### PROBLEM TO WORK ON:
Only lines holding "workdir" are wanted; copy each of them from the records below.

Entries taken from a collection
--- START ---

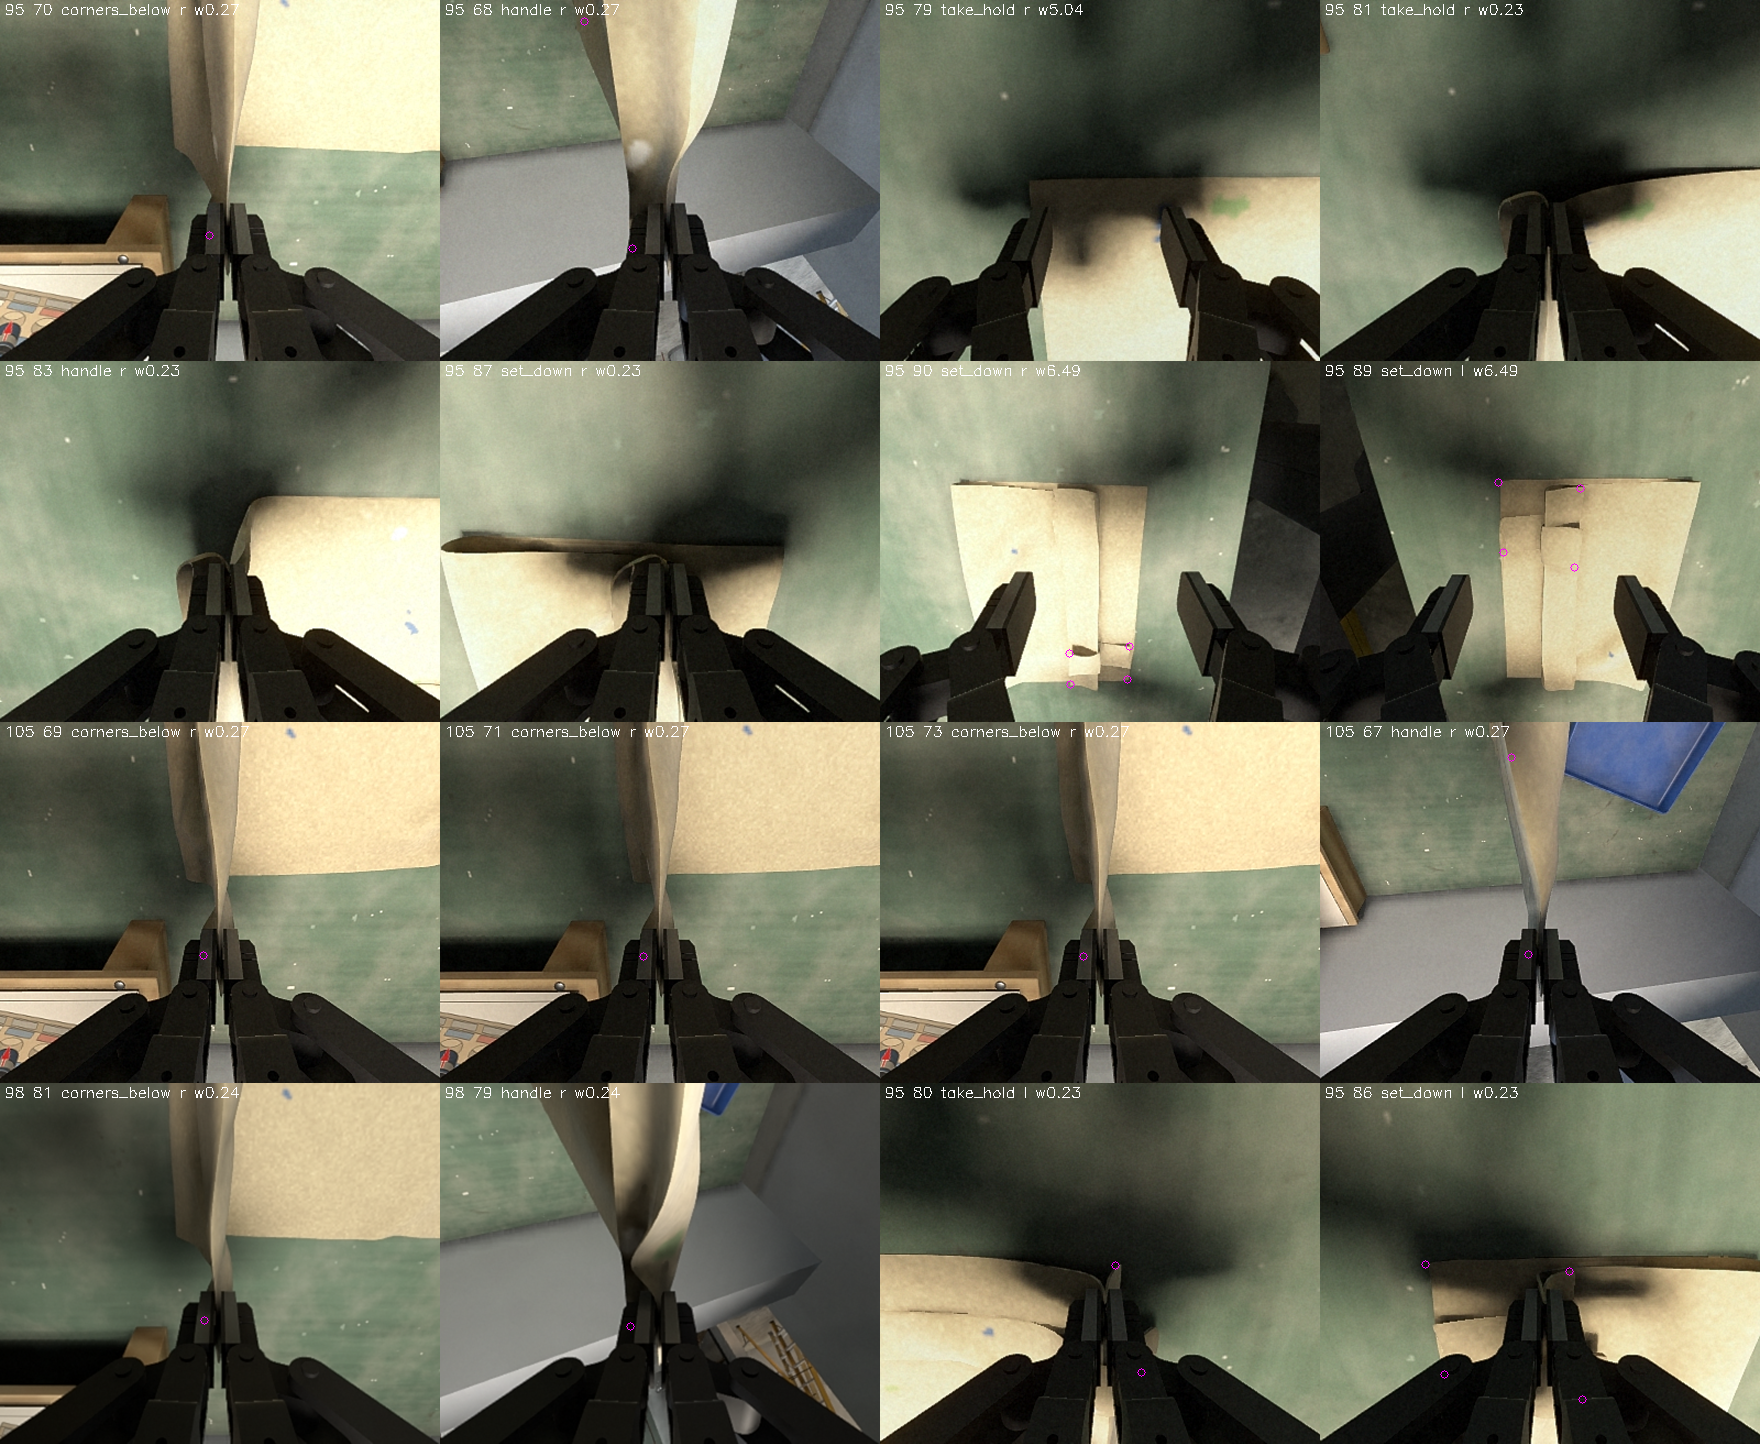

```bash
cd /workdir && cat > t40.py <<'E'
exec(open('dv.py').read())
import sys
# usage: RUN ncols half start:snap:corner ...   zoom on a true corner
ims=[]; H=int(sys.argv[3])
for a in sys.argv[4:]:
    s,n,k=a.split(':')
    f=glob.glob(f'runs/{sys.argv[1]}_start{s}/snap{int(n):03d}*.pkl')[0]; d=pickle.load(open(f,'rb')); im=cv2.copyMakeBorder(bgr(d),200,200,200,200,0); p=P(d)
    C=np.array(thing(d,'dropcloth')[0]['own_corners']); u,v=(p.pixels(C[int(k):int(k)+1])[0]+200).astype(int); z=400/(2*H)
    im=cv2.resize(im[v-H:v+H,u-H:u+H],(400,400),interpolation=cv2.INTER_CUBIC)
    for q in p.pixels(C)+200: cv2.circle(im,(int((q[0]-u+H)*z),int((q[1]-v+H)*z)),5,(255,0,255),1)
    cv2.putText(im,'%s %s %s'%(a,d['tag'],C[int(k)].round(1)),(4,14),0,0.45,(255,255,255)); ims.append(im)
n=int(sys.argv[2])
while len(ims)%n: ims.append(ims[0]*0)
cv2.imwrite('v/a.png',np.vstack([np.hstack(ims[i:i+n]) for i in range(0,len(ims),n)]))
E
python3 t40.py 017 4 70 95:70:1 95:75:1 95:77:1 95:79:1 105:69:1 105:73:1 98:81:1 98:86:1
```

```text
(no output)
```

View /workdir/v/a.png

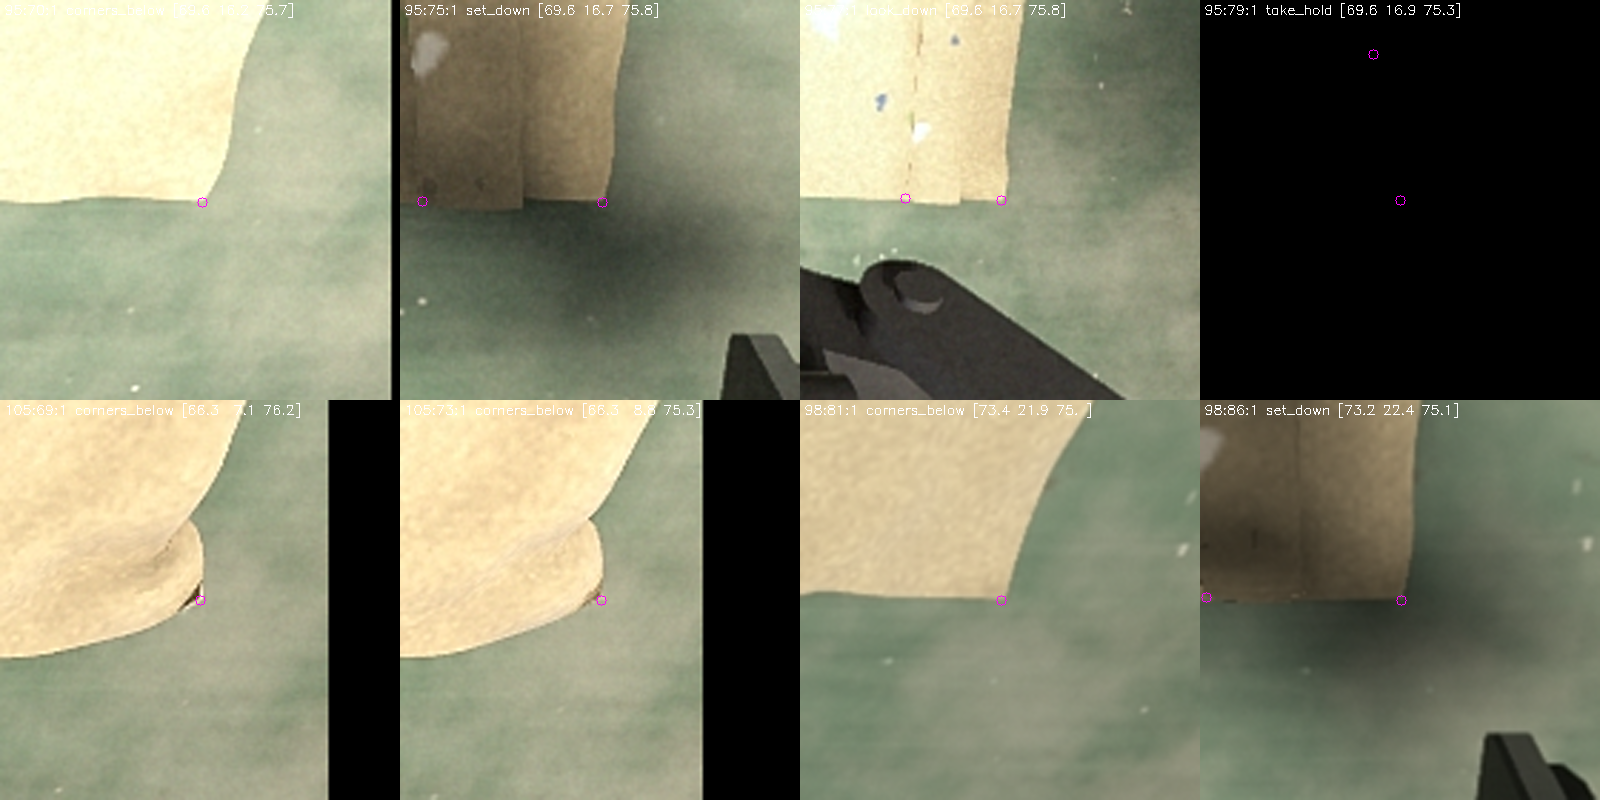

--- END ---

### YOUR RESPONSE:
cd /workdir && cat > t40.py <<'E'
View /workdir/v/a.png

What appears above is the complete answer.